Whoa, over a month since the last post. Yikes. Rest assured, I'm not lazin' away in the hammock. Okay, maybe a little bit. Here's the deal: Three features, two essays, three photo packages, daily photo requests, etc. Biz-E! The "E" is for enigma, as in, it's a mystery how I'm able to make a living doing this---but so far so good. Anyway, here's a fresh essay regarding the topic of work and balance (more like lack of) that's running right now in Northern Home & Cottage, a sister publication of Traverse Magazine. Now, back to work! For me at least...
I saw what was going to happen the moment the angular split of white birch launched from my hand, a chalky flap of bark following like a contrail. The birch bomb smacked the dog's speckled rump, exploding in an impossibly sharp "yiiipe" that pierced the stifling afternoon heat.
Gus, one of our emotionally fragile and frenetic border collie mutts, bolted from the woodshed and dove under the trailer where I was standing. I’d been moving the woodpile in a work-induced trance of pick-up-wood, toss-wood. He’d been sneaking bits of bark to neurotically gnaw, and got caught in the friendly fire.
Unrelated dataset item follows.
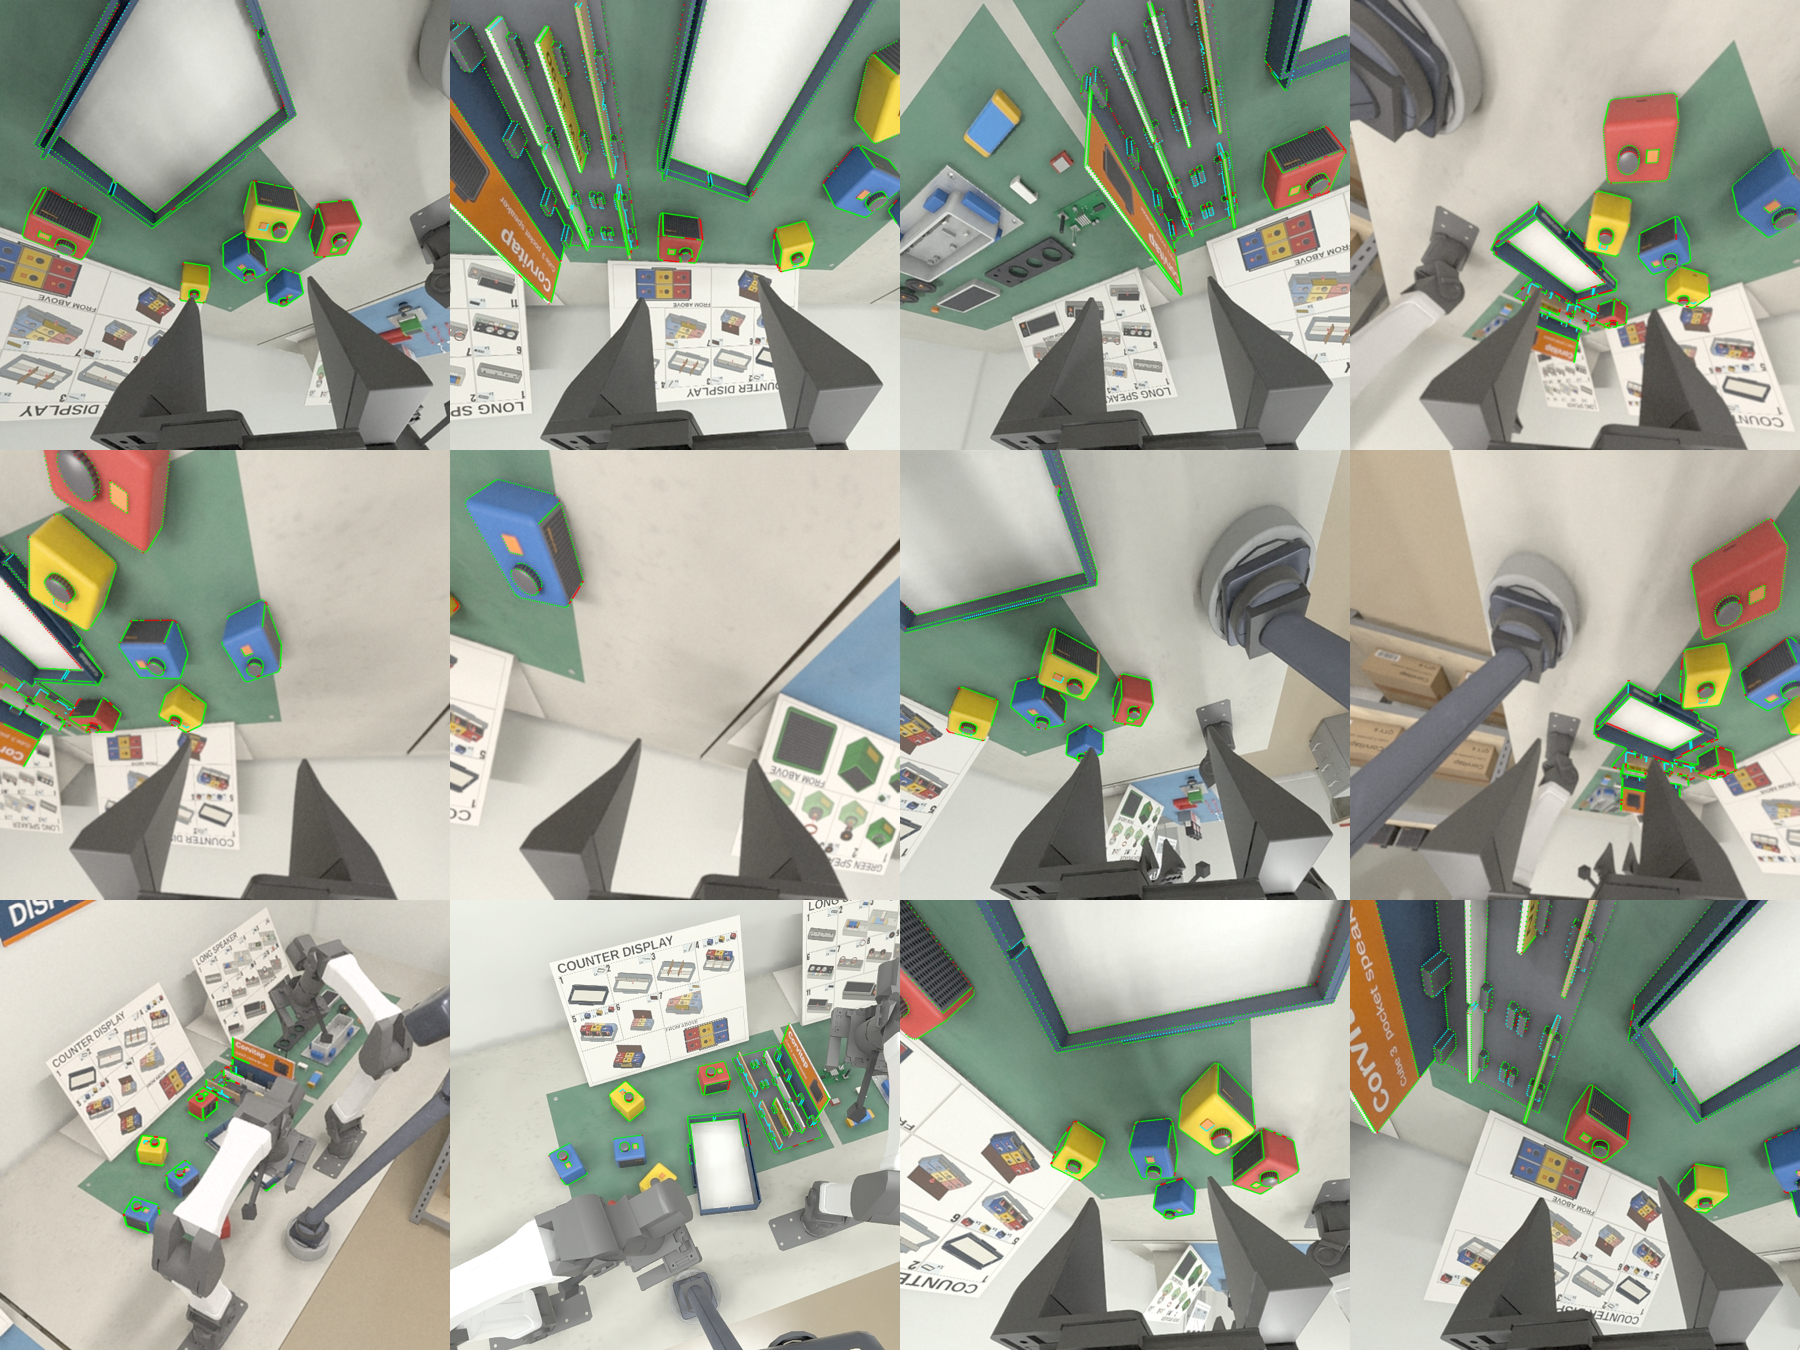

"What did you do to the dog," demanded my wife, Kristen, poking her head out from inside the shed where she'd been stacking the wood I was tossing.
Things hadn't been going well that day, and it apparently wasn't going to get better. Maybe it was the still air, thick as bathwater. Or maybe it was because from the moment we saw bare ground in late April, she and I had been raking, wrenching, digging and painting our old farmstead back into shape. Over winter we'd happily filled page after page of a legal pad with projects we fully believed would be accomplished this summer.
Here’s the thing: we like work. Or, perhaps it’s not that we like it, but we know it, understand it and draw animal comfort from it, like Gus gnawing piles of bark into splinters. A friend has diagnosed us with “pointy butt syndrome,” the inability to sit still. But everyone has their limits, and now in mid-July and only about ten items into our list, we could already taste murder in the back of our throats.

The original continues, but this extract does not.